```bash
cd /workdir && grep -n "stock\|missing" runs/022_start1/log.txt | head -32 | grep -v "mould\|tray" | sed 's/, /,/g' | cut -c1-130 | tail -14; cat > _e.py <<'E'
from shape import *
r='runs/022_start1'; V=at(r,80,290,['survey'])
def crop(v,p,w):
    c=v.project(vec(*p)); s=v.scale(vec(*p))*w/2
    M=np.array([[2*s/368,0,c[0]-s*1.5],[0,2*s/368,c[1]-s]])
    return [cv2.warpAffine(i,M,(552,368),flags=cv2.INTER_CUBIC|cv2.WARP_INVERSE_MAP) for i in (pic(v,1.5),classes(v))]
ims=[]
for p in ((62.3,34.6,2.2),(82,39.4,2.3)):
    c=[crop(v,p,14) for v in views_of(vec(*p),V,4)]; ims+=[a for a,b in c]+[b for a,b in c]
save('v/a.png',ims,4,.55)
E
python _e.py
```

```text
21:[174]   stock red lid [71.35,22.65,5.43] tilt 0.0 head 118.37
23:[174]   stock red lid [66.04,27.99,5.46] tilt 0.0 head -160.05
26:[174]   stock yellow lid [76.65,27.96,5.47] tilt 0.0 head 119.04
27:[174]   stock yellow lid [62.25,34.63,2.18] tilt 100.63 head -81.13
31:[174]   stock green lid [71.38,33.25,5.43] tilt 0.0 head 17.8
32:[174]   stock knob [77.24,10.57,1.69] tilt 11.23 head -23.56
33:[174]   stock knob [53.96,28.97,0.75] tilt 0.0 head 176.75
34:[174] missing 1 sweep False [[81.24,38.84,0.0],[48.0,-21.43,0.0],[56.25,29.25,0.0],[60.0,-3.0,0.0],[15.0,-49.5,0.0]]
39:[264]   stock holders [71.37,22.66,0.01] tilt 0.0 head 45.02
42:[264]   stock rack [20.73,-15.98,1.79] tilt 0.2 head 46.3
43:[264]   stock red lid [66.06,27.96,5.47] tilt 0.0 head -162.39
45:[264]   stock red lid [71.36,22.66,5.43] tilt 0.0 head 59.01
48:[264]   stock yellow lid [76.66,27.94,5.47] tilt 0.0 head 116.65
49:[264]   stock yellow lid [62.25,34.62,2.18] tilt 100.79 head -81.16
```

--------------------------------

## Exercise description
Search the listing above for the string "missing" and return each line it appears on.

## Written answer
cd /workdir && grep -n "stock\|missing" runs/022_start1/log.txt | head -32 | grep -v "mould\|tray" | sed 's/, /,/g' | cut -c1-130 | tail -14; cat > _e.py <<'E'
34:[174] missing 1 sweep False [[81.24,38.84,0.0],[48.0,-21.43,0.0],[56.25,29.25,0.0],[60.0,-3.0,0.0],[15.0,-49.5,0.0]]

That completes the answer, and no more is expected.